La première session de formation a regroupé 400 vétérinaires sanitaires du sud de la France en septembre 2005 autour du thème de la fièvre catarrhale ovine. Je souhaite saluer ici l'efficacité de l'organisation de cette session pilote qui a reposé sur la forte implication de l'Ecole Nationale des Services Vétérinaires (ENSV). Sa réussite tient aussi au volontarisme des formateurs de la Société Nationale des Groupements Techniques Vétérinaires (SNGTV) et des 22 Directions Départementales des Services Vétérinaires concernées. La forte participation constatée et l'enregistrement d'un indice de satisfaction élevé chez les participants montrent que la formule est bonne. La prochaine session de formation sera consacrée à l'influenza aviaire.
Conclusion
Monsieur le Président, je conclurai mon propos sur une note plus optimiste que la votre. La profession vétérinaire est partie intégrante au dispositif sanitaire français reconnu comme l'un des meilleurs du monde. C'est lié à la qualité de notre formation, mais aussi à l'originalité de notre organisation, notamment les relations privilégiées des vétérinaires avec les éleveurs et avec l'Etat.
Vous avez des sujets de préoccupation légitimes sur lesquelles je m'engage. La réforme des modalités de la surveillance sanitaire ne se fera ni en un jour, ni sans une volonté de collaboration forte du SNVEL. Vous devez envisager les perspectives d'avenir avec une vision positive et pro-active et non sur la défense d'une situation passée qui est nécessairement dépassée.
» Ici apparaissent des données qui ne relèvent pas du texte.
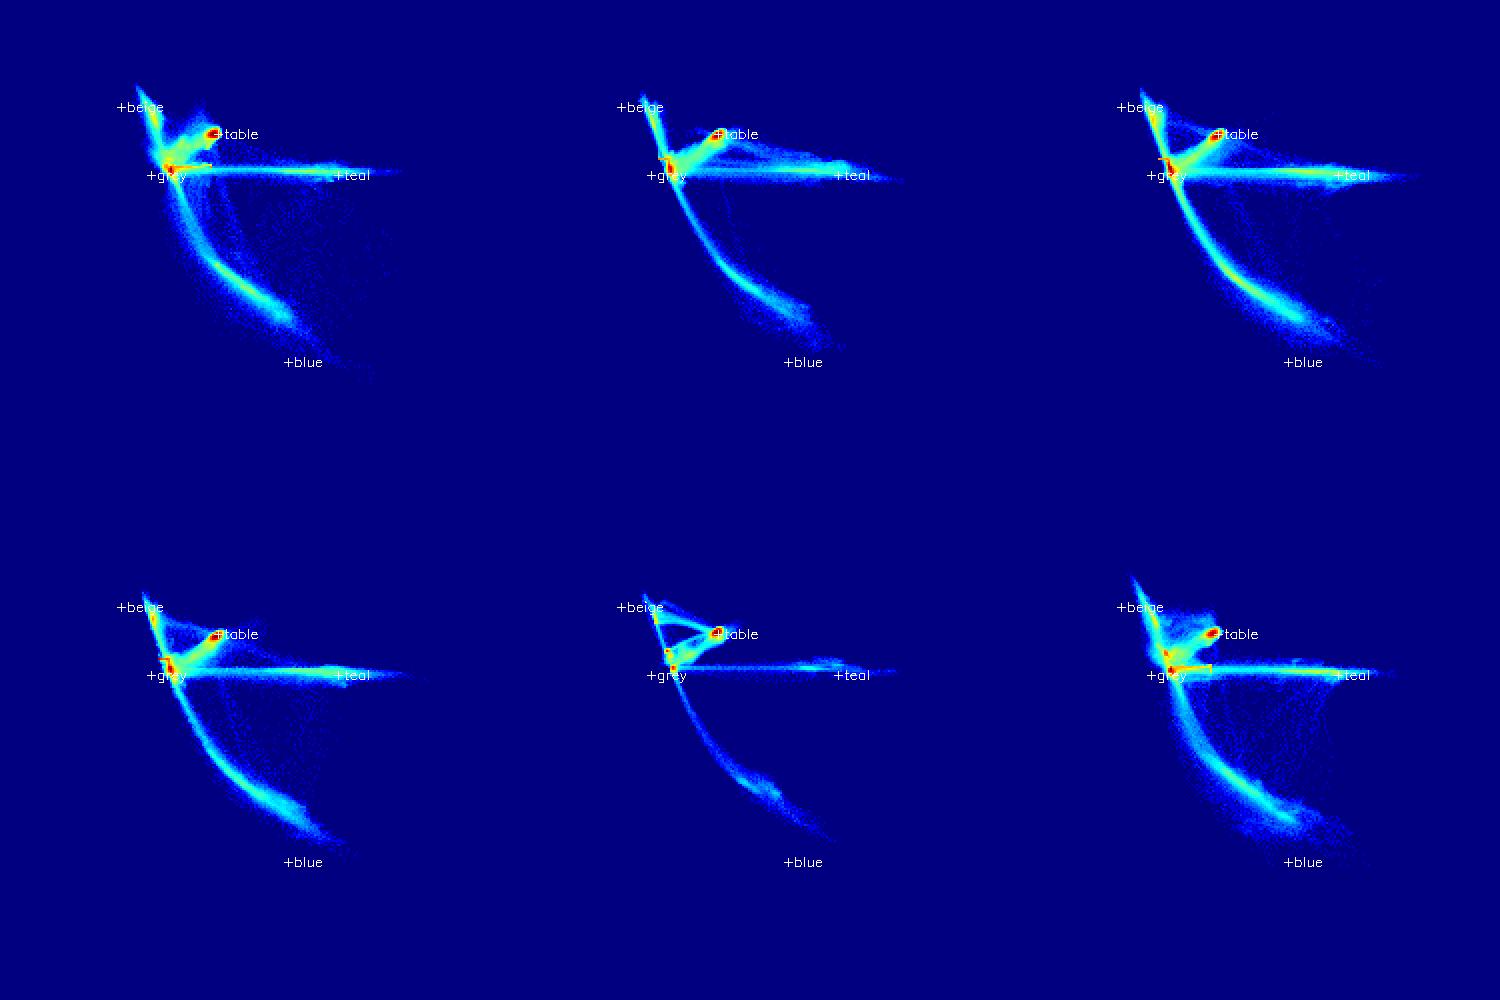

Les vétérinaires ne sont pas sollicités uniquement en cas de crise. Les chantiers que nous avons ouverts ensemble et votre implication systématique dans toutes les réflexions et les mesures engagées par le Ministère de l'agriculture prouvent que je souhaite mettre en place une politique cohérente en ce qui concerne la profession vétérinaire, dans le respect de toutes ses pratiques et toutes ses modalités d'exercice.
La menace actuelle de l'influenza aviaire vient nous rappeler que nous devons rester vigilants. Les vétérinaires sanitaires ont un rôle technique à jouer pour surveiller, détecter et lutter contre la maladie. Ils ont également un rôle d'information capital auprès de nos concitoyens. Nous devons nous mobiliser. Je compte avec confiance sur votre implication.